Harvester CLI is functional but needs a number of improvements: up-to-date functionality with Harvester v1.0.2 (some minor issues right now), modifying the default behaviour to create an opensuse VM instead of an ubuntu VM, solve some bugs, etc.
Github Repo for Harvester CLI: https://github.com/belgaied2/harvester-cli
Done in previous Hackweeks
- Create a Github actions pipeline to automatically integrate Harvester CLI to Homebrew repositories: DONE
- Automatically package Harvester CLI for OpenSUSE / Redhat RPMs or DEBs: DONE
Goal for this Hackweek
The goal for this Hackweek is to bring Harvester CLI up-to-speed with latest Harvester versions (v1.3.X and v1.4.X), and improve the code quality as well as implement some simple features and bug fixes.
Some nice additions might be: * Improve handling of namespaced objects * Add features, such as network management or Load Balancer creation ? * Add more unit tests and, why not, e2e tests * Improve CI * Improve the overall code quality * Test the program and create issues for it
Issue list is here: https://github.com/belgaied2/harvester-cli/issues
Resources
The project is written in Go, and using client-go the Kubernetes Go Client libraries to communicate with the Harvester API (which is Kubernetes in fact).
Welcome contributions are:
- Testing it and creating issues
- Documentation
- Go code improvement
What you might learn
Harvester CLI might be interesting to you if you want to learn more about:
- GitHub Actions
- Harvester as a SUSE Product
- Go programming language
- Kubernetes API
- Kubevirt API objects (Manipulating VMs and VM Configuration in Kubernetes using Kubevirt)
Play with the userfaultfd(2) system call and download on demand using HTTP Range Requests with Golang by rbranco
Description
The userfaultfd(2) is a cool system call to handle page faults in user-space.

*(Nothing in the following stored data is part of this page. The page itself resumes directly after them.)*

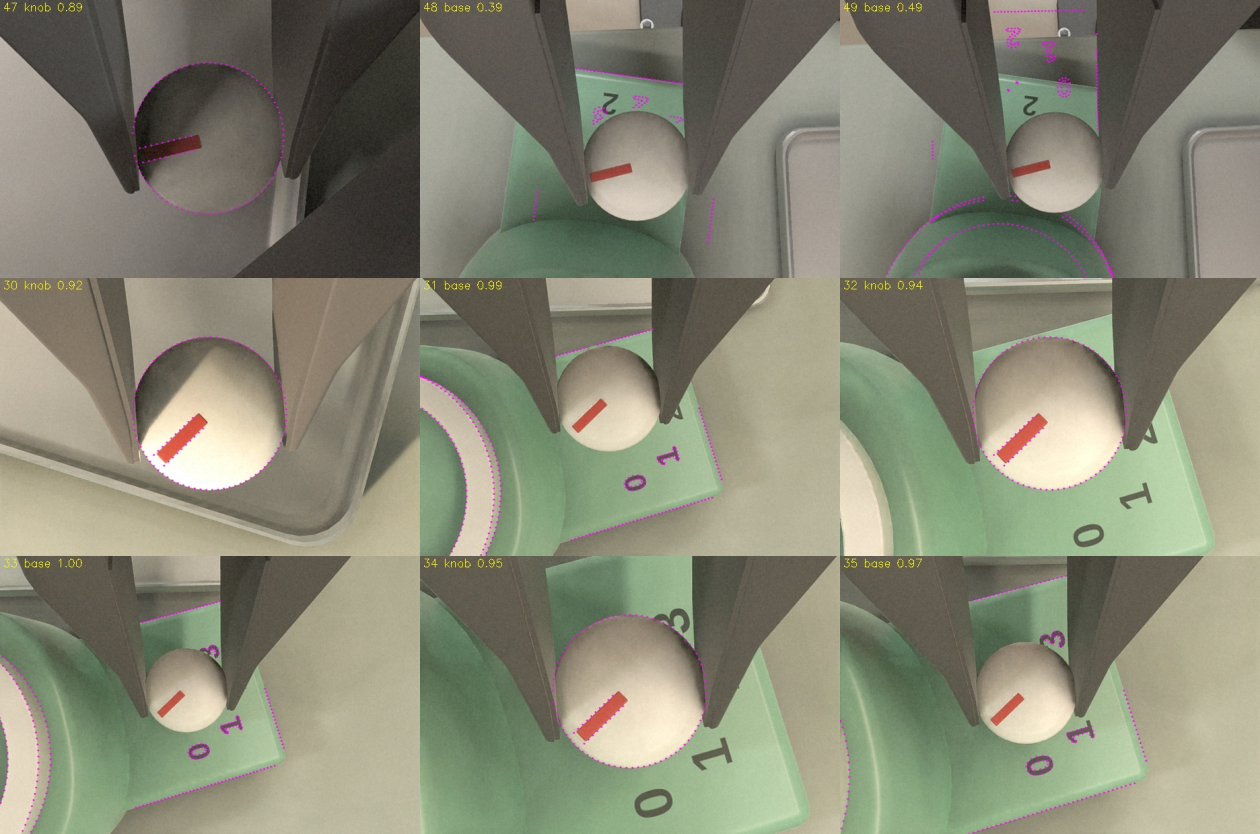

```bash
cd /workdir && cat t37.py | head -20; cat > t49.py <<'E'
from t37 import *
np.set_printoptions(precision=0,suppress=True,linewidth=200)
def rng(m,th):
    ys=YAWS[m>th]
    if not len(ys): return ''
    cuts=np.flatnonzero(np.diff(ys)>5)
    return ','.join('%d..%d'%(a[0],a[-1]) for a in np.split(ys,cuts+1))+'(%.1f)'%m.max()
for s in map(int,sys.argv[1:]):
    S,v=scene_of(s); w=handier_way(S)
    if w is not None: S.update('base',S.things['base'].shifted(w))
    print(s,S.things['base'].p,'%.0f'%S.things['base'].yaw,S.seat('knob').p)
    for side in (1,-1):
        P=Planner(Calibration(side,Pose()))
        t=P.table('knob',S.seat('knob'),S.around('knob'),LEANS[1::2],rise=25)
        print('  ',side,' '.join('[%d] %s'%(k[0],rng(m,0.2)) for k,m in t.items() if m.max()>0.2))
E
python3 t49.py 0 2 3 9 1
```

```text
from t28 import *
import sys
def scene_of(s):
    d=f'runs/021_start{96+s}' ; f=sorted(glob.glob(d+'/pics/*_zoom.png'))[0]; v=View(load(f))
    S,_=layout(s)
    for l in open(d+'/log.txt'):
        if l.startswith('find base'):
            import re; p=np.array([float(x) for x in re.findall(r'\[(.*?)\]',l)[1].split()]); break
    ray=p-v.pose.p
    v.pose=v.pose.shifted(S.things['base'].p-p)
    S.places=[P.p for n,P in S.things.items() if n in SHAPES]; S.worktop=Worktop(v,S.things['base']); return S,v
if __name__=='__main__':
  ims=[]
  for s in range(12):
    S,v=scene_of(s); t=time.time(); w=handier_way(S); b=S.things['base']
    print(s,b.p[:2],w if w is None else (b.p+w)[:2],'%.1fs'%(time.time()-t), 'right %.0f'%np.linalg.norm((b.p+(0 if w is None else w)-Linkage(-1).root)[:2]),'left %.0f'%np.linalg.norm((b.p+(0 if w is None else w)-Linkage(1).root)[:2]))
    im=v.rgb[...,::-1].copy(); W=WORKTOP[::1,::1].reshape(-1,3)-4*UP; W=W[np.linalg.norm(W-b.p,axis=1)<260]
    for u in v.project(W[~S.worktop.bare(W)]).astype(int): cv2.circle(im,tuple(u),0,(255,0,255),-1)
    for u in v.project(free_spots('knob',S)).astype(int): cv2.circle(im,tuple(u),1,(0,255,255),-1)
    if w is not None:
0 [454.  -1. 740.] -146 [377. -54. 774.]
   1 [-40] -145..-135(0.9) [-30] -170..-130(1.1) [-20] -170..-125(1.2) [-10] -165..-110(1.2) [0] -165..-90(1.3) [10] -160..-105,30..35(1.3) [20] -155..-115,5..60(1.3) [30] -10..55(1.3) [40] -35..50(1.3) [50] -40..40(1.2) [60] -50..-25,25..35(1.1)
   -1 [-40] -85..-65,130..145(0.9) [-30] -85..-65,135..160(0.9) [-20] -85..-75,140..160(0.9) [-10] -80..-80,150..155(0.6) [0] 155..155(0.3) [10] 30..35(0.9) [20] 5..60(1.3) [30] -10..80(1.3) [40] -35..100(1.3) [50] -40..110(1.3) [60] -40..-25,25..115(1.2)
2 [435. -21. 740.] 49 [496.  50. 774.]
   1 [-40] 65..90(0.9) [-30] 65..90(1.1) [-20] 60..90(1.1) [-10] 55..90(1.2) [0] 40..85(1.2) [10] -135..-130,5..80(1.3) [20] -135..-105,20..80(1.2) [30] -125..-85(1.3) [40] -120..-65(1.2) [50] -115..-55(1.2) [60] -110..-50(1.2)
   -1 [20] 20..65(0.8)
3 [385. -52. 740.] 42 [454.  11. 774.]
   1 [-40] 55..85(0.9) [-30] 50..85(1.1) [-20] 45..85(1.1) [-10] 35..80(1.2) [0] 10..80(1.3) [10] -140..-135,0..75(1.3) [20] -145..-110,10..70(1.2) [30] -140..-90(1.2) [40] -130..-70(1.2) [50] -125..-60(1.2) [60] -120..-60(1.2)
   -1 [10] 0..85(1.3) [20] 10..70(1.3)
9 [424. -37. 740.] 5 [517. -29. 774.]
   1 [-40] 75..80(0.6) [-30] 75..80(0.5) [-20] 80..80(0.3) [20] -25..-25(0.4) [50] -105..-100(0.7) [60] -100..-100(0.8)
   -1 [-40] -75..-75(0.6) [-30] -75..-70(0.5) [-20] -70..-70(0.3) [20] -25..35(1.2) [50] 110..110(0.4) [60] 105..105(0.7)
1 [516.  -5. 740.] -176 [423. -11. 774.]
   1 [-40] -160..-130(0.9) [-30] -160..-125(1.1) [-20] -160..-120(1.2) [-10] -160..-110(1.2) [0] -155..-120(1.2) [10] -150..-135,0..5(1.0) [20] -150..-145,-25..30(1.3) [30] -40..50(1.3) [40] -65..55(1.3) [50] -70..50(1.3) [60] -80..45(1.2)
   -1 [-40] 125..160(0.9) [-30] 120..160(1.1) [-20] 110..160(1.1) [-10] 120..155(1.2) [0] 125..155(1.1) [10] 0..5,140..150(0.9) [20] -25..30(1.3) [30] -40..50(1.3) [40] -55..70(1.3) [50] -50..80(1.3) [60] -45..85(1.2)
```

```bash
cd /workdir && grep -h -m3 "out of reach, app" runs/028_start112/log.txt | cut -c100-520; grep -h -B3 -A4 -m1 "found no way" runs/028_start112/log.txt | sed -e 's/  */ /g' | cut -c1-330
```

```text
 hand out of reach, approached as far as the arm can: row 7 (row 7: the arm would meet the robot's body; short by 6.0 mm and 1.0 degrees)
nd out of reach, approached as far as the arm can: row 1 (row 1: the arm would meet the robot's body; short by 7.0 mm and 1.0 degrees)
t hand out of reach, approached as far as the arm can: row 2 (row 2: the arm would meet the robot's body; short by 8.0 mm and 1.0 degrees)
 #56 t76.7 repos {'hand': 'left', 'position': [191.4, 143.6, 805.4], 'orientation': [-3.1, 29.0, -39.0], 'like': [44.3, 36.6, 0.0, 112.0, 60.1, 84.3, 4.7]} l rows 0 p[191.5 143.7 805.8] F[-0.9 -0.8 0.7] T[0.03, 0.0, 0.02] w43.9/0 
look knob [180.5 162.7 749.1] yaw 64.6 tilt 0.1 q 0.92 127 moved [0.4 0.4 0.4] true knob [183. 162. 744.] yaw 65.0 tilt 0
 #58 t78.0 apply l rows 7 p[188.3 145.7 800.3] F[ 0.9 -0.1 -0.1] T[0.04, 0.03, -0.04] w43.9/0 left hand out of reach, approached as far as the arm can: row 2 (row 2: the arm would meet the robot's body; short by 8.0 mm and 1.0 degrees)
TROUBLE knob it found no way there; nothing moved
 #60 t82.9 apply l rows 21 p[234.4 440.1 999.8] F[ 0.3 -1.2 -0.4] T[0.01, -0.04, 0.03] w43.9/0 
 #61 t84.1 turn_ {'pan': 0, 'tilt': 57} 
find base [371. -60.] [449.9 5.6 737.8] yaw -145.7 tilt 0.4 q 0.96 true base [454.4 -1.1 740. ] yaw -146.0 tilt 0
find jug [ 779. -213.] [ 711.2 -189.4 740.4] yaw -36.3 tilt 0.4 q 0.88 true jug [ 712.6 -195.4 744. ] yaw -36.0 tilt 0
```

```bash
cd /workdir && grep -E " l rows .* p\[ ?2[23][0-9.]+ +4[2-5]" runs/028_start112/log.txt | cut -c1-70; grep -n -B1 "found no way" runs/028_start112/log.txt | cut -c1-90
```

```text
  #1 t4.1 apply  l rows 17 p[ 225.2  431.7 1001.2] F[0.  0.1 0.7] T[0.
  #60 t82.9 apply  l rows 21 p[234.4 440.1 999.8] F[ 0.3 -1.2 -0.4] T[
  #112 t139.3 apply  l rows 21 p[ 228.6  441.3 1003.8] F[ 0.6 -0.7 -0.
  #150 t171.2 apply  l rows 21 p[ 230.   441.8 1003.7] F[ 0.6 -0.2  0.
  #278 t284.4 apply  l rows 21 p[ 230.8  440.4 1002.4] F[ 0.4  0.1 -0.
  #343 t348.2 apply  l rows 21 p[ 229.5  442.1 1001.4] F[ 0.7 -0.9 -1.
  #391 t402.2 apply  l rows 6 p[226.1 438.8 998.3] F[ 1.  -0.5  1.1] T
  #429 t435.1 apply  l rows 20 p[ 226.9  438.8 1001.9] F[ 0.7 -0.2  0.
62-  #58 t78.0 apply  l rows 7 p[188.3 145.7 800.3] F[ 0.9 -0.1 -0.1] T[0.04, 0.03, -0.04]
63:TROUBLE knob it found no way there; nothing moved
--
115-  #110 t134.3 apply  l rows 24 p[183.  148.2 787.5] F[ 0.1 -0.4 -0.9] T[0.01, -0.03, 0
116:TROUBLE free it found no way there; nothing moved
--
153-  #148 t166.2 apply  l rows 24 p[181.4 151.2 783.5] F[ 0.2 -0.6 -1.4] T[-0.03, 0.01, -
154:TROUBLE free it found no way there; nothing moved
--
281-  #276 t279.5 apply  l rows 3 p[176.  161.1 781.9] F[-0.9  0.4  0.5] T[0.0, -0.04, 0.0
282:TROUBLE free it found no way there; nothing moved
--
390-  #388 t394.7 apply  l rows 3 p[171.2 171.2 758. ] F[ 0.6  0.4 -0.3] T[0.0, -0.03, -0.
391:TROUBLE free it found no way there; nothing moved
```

This should allow me to list the contents of an ISO or similar archive without downloading the whole thing. The userfaultfd(2) part can also be done in theory with the PROT_NONE mprotect + SIGSEGV trick, for complete Unix portability, though reportedly being slower.
Goals
- Create my own library for userfaultfd(2) in Golang.
- Create my own library for HTTP Range Requests.
- Complete portability with Unix.
- Benchmarks.
- Contribute some tests to LTP.
Resources
- https://docs.kernel.org/admin-guide/mm/userfaultfd.html
- https://www.cons.org/cracauer/cracauer-userfaultfd.html
Create a go module to wrap happy-compta.fr by cbosdonnat
Description
https://happy-compta.fr is a tool for french work councils simple book keeping. While it does the job, it has no API to work with and it is tedious to enter loads of operations.
Goals
Write a go client module to be used as an API to programmatically manipulate the tool.
Writing an example tool to load data from a CSV file would be good too.